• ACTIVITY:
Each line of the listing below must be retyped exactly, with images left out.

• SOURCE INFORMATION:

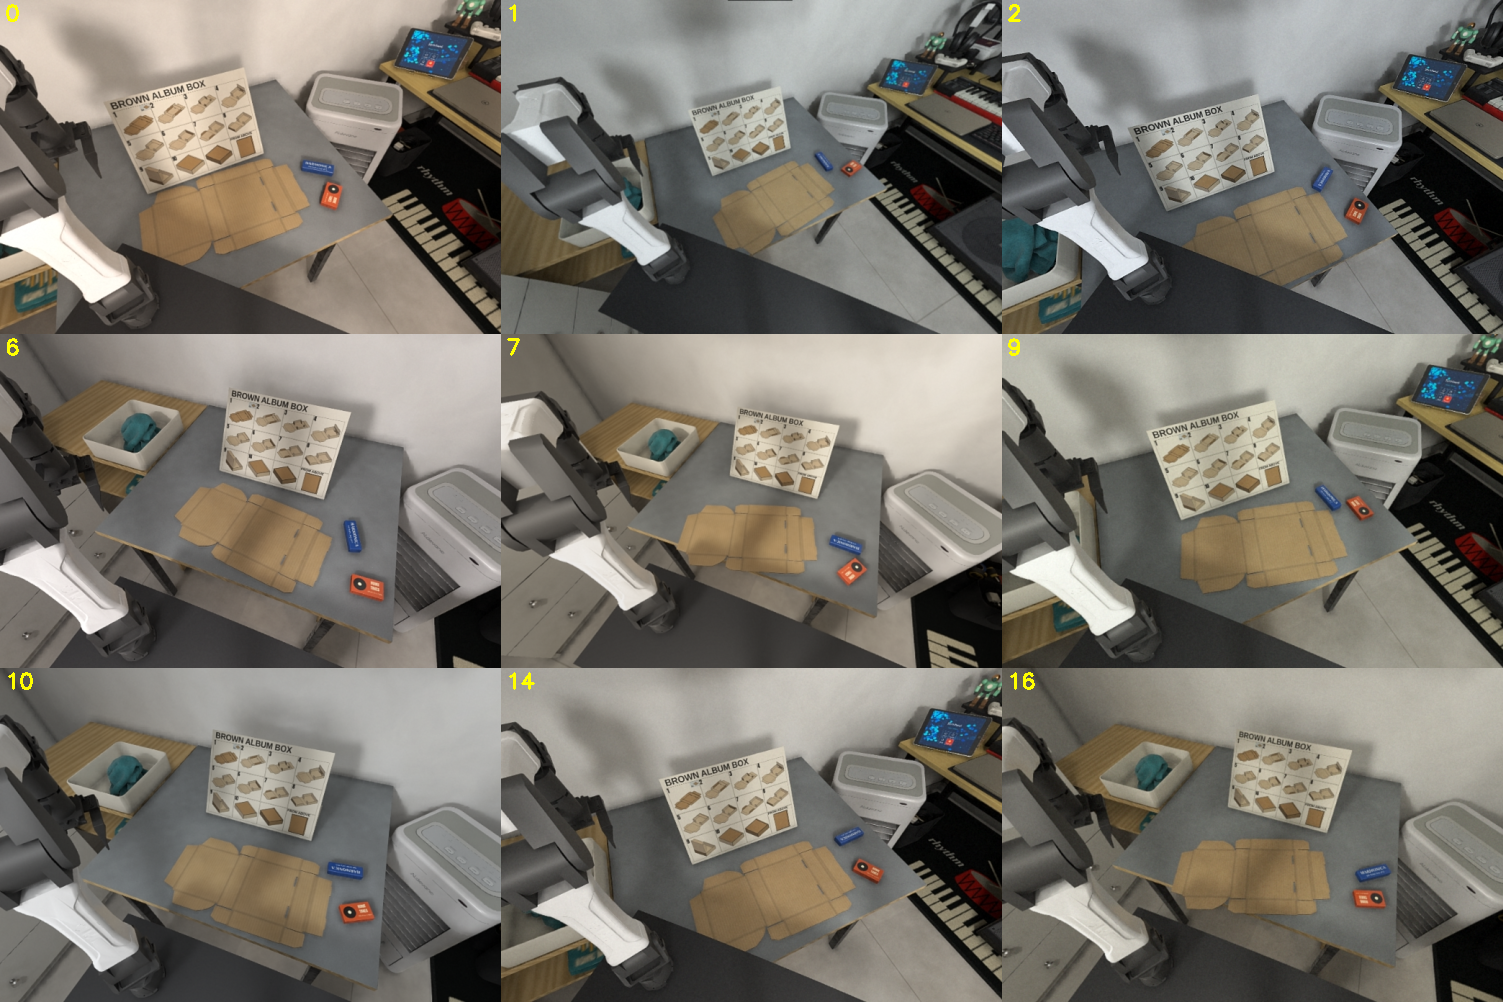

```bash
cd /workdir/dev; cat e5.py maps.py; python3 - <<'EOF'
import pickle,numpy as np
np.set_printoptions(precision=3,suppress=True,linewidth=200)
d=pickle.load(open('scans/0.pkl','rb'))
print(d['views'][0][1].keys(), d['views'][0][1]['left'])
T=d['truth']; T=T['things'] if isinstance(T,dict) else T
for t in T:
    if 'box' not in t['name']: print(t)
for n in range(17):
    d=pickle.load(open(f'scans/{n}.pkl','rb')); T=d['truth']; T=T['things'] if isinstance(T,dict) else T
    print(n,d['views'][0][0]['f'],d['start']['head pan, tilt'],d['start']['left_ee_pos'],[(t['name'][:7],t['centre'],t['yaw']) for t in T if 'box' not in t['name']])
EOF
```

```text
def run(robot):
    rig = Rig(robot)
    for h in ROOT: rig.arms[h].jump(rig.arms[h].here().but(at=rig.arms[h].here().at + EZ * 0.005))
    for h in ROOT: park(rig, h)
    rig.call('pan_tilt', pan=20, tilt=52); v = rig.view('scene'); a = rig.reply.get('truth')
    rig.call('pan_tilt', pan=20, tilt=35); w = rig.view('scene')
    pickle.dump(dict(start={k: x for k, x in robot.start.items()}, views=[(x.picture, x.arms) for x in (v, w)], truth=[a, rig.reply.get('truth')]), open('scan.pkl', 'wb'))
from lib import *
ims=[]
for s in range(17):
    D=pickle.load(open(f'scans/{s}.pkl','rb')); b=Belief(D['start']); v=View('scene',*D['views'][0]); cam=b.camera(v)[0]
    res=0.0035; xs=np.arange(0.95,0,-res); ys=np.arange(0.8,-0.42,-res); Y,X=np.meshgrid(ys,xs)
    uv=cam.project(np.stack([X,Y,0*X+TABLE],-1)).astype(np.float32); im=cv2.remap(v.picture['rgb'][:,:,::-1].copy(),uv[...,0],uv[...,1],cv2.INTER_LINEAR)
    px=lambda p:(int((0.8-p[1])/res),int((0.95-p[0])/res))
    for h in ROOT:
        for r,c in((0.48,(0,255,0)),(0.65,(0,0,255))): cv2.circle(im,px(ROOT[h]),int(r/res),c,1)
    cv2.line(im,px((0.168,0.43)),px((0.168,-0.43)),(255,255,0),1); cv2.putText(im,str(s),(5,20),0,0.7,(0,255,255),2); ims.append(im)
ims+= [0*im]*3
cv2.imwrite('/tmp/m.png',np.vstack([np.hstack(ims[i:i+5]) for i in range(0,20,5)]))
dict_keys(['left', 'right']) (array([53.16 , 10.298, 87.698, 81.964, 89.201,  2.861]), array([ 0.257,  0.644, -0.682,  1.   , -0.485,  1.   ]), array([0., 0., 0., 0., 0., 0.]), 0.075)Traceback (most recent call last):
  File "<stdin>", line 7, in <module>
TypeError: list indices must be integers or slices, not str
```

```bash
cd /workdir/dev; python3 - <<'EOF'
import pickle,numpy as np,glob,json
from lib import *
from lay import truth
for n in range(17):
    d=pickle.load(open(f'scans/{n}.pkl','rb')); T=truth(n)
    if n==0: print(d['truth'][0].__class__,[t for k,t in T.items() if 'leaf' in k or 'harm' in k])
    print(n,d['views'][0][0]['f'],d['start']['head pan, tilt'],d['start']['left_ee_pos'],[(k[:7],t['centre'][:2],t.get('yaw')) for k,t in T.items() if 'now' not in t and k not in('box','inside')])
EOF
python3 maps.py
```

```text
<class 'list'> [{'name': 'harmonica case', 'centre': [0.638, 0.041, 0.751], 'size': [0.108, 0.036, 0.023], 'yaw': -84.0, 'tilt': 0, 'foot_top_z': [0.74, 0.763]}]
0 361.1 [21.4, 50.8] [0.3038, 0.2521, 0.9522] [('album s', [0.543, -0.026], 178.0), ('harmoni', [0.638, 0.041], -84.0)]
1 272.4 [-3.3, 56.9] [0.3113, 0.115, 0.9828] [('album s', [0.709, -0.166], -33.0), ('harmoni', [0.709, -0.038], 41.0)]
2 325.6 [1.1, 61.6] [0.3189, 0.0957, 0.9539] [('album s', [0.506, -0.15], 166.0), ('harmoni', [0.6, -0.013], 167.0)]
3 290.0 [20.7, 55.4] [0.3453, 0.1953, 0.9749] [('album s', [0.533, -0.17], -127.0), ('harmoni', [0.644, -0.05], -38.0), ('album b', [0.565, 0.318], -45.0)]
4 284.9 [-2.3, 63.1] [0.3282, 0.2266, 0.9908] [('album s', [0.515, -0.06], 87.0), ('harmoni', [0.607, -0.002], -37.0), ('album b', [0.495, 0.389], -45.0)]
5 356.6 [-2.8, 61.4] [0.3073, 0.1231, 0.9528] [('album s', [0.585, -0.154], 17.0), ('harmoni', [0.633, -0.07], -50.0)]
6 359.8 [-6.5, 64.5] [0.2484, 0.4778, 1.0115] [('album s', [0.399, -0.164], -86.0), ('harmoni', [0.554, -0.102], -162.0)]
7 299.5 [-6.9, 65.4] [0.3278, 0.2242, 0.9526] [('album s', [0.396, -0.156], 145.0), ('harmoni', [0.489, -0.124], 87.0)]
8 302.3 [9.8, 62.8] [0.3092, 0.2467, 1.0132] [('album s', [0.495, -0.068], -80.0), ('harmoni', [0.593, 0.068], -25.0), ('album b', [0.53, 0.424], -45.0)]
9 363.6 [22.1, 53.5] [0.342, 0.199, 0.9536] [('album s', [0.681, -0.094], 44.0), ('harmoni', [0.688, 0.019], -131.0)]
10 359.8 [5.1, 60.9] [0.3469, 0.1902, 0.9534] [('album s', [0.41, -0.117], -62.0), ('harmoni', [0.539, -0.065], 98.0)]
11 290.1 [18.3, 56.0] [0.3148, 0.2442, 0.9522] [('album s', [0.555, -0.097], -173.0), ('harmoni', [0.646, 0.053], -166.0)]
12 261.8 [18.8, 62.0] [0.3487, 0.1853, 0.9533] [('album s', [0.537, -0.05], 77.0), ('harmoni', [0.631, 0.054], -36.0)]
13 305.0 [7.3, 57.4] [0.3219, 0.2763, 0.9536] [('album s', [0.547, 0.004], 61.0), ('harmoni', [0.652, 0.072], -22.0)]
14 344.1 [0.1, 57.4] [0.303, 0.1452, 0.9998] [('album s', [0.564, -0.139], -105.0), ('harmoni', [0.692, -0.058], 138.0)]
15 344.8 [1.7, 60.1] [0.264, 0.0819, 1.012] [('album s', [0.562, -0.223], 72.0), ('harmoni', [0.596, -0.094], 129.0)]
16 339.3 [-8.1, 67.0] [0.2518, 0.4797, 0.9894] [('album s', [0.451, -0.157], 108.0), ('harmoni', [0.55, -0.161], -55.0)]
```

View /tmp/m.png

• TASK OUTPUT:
```bash
cd /workdir/dev; cat e5.py maps.py; python3 - <<'EOF'
import pickle,numpy as np
np.set_printoptions(precision=3,suppress=True,linewidth=200)
d=pickle.load(open('scans/0.pkl','rb'))
print(d['views'][0][1].keys(), d['views'][0][1]['left'])
T=d['truth']; T=T['things'] if isinstance(T,dict) else T
for t in T:
    if 'box' not in t['name']: print(t)
for n in range(17):
    d=pickle.load(open(f'scans/{n}.pkl','rb')); T=d['truth']; T=T['things'] if isinstance(T,dict) else T
    print(n,d['views'][0][0]['f'],d['start']['head pan, tilt'],d['start']['left_ee_pos'],[(t['name'][:7],t['centre'],t['yaw']) for t in T if 'box' not in t['name']])
EOF
```

```text
def run(robot):
    rig = Rig(robot)
    for h in ROOT: rig.arms[h].jump(rig.arms[h].here().but(at=rig.arms[h].here().at + EZ * 0.005))
    for h in ROOT: park(rig, h)
    rig.call('pan_tilt', pan=20, tilt=52); v = rig.view('scene'); a = rig.reply.get('truth')
    rig.call('pan_tilt', pan=20, tilt=35); w = rig.view('scene')
    pickle.dump(dict(start={k: x for k, x in robot.start.items()}, views=[(x.picture, x.arms) for x in (v, w)], truth=[a, rig.reply.get('truth')]), open('scan.pkl', 'wb'))
from lib import *
ims=[]
for s in range(17):
    D=pickle.load(open(f'scans/{s}.pkl','rb')); b=Belief(D['start']); v=View('scene',*D['views'][0]); cam=b.camera(v)[0]
    res=0.0035; xs=np.arange(0.95,0,-res); ys=np.arange(0.8,-0.42,-res); Y,X=np.meshgrid(ys,xs)
    uv=cam.project(np.stack([X,Y,0*X+TABLE],-1)).astype(np.float32); im=cv2.remap(v.picture['rgb'][:,:,::-1].copy(),uv[...,0],uv[...,1],cv2.INTER_LINEAR)
    px=lambda p:(int((0.8-p[1])/res),int((0.95-p[0])/res))
    for h in ROOT:
        for r,c in((0.48,(0,255,0)),(0.65,(0,0,255))): cv2.circle(im,px(ROOT[h]),int(r/res),c,1)
    cv2.line(im,px((0.168,0.43)),px((0.168,-0.43)),(255,255,0),1); cv2.putText(im,str(s),(5,20),0,0.7,(0,255,255),2); ims.append(im)
ims+= [0*im]*3
cv2.imwrite('/tmp/m.png',np.vstack([np.hstack(ims[i:i+5]) for i in range(0,20,5)]))
dict_keys(['left', 'right']) (array([53.16 , 10.298, 87.698, 81.964, 89.201,  2.861]), array([ 0.257,  0.644, -0.682,  1.   , -0.485,  1.   ]), array([0., 0., 0., 0., 0., 0.]), 0.075)Traceback (most recent call last):
  File "<stdin>", line 7, in <module>
TypeError: list indices must be integers or slices, not str
```

```bash
cd /workdir/dev; python3 - <<'EOF'
import pickle,numpy as np,glob,json
from lib import *
from lay import truth
for n in range(17):
    d=pickle.load(open(f'scans/{n}.pkl','rb')); T=truth(n)
    if n==0: print(d['truth'][0].__class__,[t for k,t in T.items() if 'leaf' in k or 'harm' in k])
    print(n,d['views'][0][0]['f'],d['start']['head pan, tilt'],d['start']['left_ee_pos'],[(k[:7],t['centre'][:2],t.get('yaw')) for k,t in T.items() if 'now' not in t and k not in('box','inside')])
EOF
python3 maps.py
```

```text
<class 'list'> [{'name': 'harmonica case', 'centre': [0.638, 0.041, 0.751], 'size': [0.108, 0.036, 0.023], 'yaw': -84.0, 'tilt': 0, 'foot_top_z': [0.74, 0.763]}]
0 361.1 [21.4, 50.8] [0.3038, 0.2521, 0.9522] [('album s', [0.543, -0.026], 178.0), ('harmoni', [0.638, 0.041], -84.0)]
1 272.4 [-3.3, 56.9] [0.3113, 0.115, 0.9828] [('album s', [0.709, -0.166], -33.0), ('harmoni', [0.709, -0.038], 41.0)]
2 325.6 [1.1, 61.6] [0.3189, 0.0957, 0.9539] [('album s', [0.506, -0.15], 166.0), ('harmoni', [0.6, -0.013], 167.0)]
3 290.0 [20.7, 55.4] [0.3453, 0.1953, 0.9749] [('album s', [0.533, -0.17], -127.0), ('harmoni', [0.644, -0.05], -38.0), ('album b', [0.565, 0.318], -45.0)]
4 284.9 [-2.3, 63.1] [0.3282, 0.2266, 0.9908] [('album s', [0.515, -0.06], 87.0), ('harmoni', [0.607, -0.002], -37.0), ('album b', [0.495, 0.389], -45.0)]
5 356.6 [-2.8, 61.4] [0.3073, 0.1231, 0.9528] [('album s', [0.585, -0.154], 17.0), ('harmoni', [0.633, -0.07], -50.0)]
6 359.8 [-6.5, 64.5] [0.2484, 0.4778, 1.0115] [('album s', [0.399, -0.164], -86.0), ('harmoni', [0.554, -0.102], -162.0)]
7 299.5 [-6.9, 65.4] [0.3278, 0.2242, 0.9526] [('album s', [0.396, -0.156], 145.0), ('harmoni', [0.489, -0.124], 87.0)]
8 302.3 [9.8, 62.8] [0.3092, 0.2467, 1.0132] [('album s', [0.495, -0.068], -80.0), ('harmoni', [0.593, 0.068], -25.0), ('album b', [0.53, 0.424], -45.0)]
9 363.6 [22.1, 53.5] [0.342, 0.199, 0.9536] [('album s', [0.681, -0.094], 44.0), ('harmoni', [0.688, 0.019], -131.0)]
10 359.8 [5.1, 60.9] [0.3469, 0.1902, 0.9534] [('album s', [0.41, -0.117], -62.0), ('harmoni', [0.539, -0.065], 98.0)]
11 290.1 [18.3, 56.0] [0.3148, 0.2442, 0.9522] [('album s', [0.555, -0.097], -173.0), ('harmoni', [0.646, 0.053], -166.0)]
12 261.8 [18.8, 62.0] [0.3487, 0.1853, 0.9533] [('album s', [0.537, -0.05], 77.0), ('harmoni', [0.631, 0.054], -36.0)]
13 305.0 [7.3, 57.4] [0.3219, 0.2763, 0.9536] [('album s', [0.547, 0.004], 61.0), ('harmoni', [0.652, 0.072], -22.0)]
14 344.1 [0.1, 57.4] [0.303, 0.1452, 0.9998] [('album s', [0.564, -0.139], -105.0), ('harmoni', [0.692, -0.058], 138.0)]
15 344.8 [1.7, 60.1] [0.264, 0.0819, 1.012] [('album s', [0.562, -0.223], 72.0), ('harmoni', [0.596, -0.094], 129.0)]
16 339.3 [-8.1, 67.0] [0.2518, 0.4797, 0.9894] [('album s', [0.451, -0.157], 108.0), ('harmoni', [0.55, -0.161], -55.0)]
```

View /tmp/m.png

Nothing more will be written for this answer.